Когда он ответил: «Или сейчас или никогда», – я усомнился в качественности его решимости, под каковой я подразумеваю решимость, выношенную годами, такую, что не распустится в уксусе времени и благополучия. Я заподозрил, что его решимость несколько истероидного свойства – судорожное хватание за единственный шанс разделаться разом с бедами, вдруг насевшими со всех сторон. И опять уступил. Уступил, хотя каждому говорил, что надо иметь мужество отказаться от побега, если явно запахнет провалом, уступил, потому что уже был захвачен инерцией дела, потому что уже потрачено столько сил и жалко, если это окажется никчемной тратой; уступил, так как в значительной степени стал рабом нетерпения тех ребят, от имени которых я вел переговоры. Был некто, через кого я черпал сведения о Бутмане и его окружении. Его я счел возможным и нужным посвятить в наши планы – сначала как возможного соучастника, а потом, когда он отказался от побега, как советчика. 14 июня, накануне дня икс, он, прощаясь со мной, спросил: «Ну и как ты думаешь?» «Повяжут на аэродроме». «Так еще не поздно отказаться!» «Для меня поздно, а остальным я скажу об этом сегодня. Они могут дешево отделаться». Вечером в лесу возле аэропорта «Смольное» я сказал, что за нами слежка. Это ты нервничаешь, говорят. Я понял, что все они чувствуют обреченность операции, но не хотят признаться в этом ни себе, ни друг другу. Это любопытное состояние, и когда-нибудь я попытаюсь разобраться в нем.
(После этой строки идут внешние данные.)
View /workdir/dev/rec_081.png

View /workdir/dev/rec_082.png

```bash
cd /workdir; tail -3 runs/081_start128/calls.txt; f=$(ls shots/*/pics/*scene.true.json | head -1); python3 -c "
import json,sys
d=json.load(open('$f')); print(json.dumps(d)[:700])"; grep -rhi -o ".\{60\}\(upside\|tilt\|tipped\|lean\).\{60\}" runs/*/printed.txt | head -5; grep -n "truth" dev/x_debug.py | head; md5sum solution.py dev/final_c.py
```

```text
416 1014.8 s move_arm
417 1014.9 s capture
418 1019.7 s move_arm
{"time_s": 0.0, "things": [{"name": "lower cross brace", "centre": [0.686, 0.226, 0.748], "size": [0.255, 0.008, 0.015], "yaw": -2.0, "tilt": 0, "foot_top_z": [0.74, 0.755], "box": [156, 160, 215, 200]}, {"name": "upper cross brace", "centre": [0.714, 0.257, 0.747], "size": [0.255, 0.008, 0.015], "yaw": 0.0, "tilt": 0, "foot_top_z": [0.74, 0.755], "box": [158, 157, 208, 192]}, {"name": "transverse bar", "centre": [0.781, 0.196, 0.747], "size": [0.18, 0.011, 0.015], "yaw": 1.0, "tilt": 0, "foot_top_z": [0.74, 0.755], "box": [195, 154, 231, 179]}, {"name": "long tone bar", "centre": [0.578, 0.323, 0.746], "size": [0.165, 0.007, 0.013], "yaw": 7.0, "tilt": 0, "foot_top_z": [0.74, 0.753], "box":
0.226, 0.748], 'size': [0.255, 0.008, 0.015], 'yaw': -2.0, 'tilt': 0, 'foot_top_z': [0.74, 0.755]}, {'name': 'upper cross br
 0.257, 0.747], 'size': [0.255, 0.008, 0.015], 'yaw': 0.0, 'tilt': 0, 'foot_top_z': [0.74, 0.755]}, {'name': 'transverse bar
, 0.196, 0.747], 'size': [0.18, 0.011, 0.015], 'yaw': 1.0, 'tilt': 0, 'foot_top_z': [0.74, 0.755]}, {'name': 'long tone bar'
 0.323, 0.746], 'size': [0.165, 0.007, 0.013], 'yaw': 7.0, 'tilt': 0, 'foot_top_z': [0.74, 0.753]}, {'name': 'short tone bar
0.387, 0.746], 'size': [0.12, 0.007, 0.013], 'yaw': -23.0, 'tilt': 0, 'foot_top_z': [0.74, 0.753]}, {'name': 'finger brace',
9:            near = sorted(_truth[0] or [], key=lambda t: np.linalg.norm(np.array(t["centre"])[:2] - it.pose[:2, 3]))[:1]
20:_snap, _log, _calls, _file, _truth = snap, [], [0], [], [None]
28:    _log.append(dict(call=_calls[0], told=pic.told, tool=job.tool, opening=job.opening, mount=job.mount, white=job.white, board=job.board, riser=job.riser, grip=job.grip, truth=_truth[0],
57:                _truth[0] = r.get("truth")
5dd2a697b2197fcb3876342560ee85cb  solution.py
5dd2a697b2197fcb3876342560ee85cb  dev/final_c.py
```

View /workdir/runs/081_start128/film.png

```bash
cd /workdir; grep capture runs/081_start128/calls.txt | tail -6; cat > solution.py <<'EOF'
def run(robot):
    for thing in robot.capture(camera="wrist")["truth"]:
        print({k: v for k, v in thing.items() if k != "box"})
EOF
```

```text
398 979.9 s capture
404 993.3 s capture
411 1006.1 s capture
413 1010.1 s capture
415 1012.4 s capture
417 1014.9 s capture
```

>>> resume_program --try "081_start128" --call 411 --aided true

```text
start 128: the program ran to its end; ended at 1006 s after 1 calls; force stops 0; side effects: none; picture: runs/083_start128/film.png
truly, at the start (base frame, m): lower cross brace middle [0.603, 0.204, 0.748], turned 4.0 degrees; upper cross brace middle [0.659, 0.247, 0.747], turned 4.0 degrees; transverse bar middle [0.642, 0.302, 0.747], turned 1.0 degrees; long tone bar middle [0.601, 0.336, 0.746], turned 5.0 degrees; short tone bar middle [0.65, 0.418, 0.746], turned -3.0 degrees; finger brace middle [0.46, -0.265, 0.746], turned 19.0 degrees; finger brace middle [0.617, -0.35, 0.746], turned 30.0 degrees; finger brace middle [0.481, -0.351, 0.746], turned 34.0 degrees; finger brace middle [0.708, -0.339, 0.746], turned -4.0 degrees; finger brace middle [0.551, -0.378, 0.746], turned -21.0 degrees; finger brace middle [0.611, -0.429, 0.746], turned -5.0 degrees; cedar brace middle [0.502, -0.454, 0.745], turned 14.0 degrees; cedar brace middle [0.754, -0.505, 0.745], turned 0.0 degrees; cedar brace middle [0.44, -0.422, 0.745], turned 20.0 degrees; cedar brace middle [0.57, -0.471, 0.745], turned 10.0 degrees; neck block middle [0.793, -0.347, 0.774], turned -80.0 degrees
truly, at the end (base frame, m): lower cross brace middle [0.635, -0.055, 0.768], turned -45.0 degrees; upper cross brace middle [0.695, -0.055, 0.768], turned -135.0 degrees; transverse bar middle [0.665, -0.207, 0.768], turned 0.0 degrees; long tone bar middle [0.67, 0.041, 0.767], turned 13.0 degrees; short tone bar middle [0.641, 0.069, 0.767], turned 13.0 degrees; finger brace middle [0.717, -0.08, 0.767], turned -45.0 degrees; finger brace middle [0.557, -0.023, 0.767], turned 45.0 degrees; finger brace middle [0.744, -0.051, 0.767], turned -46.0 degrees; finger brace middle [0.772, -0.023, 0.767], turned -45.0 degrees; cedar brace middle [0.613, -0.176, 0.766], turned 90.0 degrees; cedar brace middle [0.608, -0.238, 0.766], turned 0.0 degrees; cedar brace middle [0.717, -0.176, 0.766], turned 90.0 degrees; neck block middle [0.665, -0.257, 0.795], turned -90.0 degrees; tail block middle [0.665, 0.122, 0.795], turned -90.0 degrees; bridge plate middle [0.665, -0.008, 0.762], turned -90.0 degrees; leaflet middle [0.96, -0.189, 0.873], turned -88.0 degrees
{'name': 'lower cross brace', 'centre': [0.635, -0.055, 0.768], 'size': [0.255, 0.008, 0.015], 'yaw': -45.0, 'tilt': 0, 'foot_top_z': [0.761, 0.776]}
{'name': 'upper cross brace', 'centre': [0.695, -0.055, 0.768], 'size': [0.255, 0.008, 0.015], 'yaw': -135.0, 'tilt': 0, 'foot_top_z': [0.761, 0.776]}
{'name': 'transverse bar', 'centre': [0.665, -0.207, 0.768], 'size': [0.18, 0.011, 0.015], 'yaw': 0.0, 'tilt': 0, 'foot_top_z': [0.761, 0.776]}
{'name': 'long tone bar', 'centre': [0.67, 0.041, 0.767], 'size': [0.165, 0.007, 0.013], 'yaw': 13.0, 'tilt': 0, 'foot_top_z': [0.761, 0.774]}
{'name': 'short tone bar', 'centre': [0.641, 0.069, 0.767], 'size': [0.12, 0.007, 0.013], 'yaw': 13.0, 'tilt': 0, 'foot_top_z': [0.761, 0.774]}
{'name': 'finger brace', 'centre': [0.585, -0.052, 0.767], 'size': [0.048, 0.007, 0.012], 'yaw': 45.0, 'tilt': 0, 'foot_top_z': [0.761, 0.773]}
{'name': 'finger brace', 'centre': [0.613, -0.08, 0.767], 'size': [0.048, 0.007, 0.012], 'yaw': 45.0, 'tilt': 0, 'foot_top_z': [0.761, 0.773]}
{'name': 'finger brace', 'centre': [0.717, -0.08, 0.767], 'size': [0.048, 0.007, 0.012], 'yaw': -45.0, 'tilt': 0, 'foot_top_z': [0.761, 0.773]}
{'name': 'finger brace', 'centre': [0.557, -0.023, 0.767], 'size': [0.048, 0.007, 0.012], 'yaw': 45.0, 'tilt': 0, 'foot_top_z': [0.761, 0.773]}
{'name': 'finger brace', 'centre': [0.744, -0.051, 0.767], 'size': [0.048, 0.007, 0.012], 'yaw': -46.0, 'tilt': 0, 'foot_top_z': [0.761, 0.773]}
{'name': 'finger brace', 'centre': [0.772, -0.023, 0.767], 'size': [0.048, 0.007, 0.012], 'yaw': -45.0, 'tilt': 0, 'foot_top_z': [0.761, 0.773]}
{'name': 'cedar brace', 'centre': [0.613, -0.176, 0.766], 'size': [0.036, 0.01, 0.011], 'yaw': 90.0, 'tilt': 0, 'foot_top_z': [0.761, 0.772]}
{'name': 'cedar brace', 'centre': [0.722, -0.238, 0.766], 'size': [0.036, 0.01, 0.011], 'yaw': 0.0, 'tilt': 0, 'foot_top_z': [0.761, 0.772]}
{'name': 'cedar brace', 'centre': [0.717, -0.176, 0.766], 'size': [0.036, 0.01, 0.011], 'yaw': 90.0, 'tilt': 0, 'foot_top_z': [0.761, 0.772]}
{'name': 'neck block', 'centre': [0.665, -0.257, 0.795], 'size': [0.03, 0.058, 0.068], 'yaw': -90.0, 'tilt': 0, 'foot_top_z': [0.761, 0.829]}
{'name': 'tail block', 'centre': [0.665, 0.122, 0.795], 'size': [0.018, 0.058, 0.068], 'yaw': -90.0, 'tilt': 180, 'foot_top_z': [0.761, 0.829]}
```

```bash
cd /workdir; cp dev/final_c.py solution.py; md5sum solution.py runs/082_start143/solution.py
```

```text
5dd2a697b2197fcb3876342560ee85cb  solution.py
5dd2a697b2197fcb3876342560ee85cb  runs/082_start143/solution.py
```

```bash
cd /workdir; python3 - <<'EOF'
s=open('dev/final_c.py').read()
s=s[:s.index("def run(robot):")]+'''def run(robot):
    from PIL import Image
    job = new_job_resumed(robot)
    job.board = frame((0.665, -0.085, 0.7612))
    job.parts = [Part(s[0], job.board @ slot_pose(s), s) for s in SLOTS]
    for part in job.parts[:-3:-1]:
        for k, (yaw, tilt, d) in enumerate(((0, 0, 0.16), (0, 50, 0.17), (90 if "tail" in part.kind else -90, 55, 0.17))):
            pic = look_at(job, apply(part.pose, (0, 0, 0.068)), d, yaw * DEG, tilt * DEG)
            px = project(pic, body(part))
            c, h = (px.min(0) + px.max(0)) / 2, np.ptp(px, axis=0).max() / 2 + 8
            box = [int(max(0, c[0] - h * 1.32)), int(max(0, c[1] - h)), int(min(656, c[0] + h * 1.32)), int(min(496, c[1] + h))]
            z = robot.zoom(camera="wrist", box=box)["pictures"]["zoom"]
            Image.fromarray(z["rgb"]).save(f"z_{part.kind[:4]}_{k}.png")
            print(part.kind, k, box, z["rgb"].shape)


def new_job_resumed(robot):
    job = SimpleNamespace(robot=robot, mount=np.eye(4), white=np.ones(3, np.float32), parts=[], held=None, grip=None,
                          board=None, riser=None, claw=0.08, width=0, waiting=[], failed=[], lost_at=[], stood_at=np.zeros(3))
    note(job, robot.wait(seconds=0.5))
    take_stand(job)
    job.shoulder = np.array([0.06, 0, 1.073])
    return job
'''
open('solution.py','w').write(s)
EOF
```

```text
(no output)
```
Еще когда мы втроем – Сильва, Борис и я – ехали поездом «Рига-Ленинград», Борис сказал мне доверительно: «Теперь хоть в петлю, лишь бы не возвращаться». Так же были настроены все. Такова сила житейских мелочей, банальных неприятностей – не говоря о крупных, – что надежда сегодня, сейчас одним рывком разорвать их липкую паутину гипнотически притягательна – будь что будет, ибо и самое страшное всего лишь проблематично, тогда как насущный хлеб повседневного зла, сколь бы ни было оно незначительно с виду, стоит в горле комом. Определенному типу характеров тяжко променять первородство мужественного образа жизни – со всей тяжестью расплаты за него – на чечевичную похлебку смиренного ожидания подачки, которой к тому же и нет надежды дождаться. Общее настроение подытожил Бодня: «Посадят – тем вернее потом выпустят в Израиль». Один сбежал с институтских экзаменов, другой из воинской части, третий порвал с любовницей, тот уже отправил по почте прощальное письмо жене… Вернуться? Если завтра в полдень – пусть чудом! – можно оказаться в Швеции? Вернуться к прежнему? Да еще так осложненному, к прежнему, с которым наконец-то порвал все связи? Слежка – ведь дело обыденное: может, они не знают о нашем замысле, доследят до аэродрома, мы сядем в самолет – и они останутся с носом…
Более всего меня мучила мысль о жене и ее отце, но… но эта тема бесконечна – постараюсь вернуться к ней как-нибудь позже, когда будет посвободнее со временем.
Перечитал написанное. Впечатление, что я выгораживаю себя, обвиняя в промахах только Дымшица и Бутмана. Это не верно. Если они не были достаточно внимательны к моим предложениям, то и я ведь не все, сказанное ими, принимал к сведению. Главная и вечная наша беда – дилетантизм и инфантильная недооценка мощи полицейского аппарата любезного нашего отечества.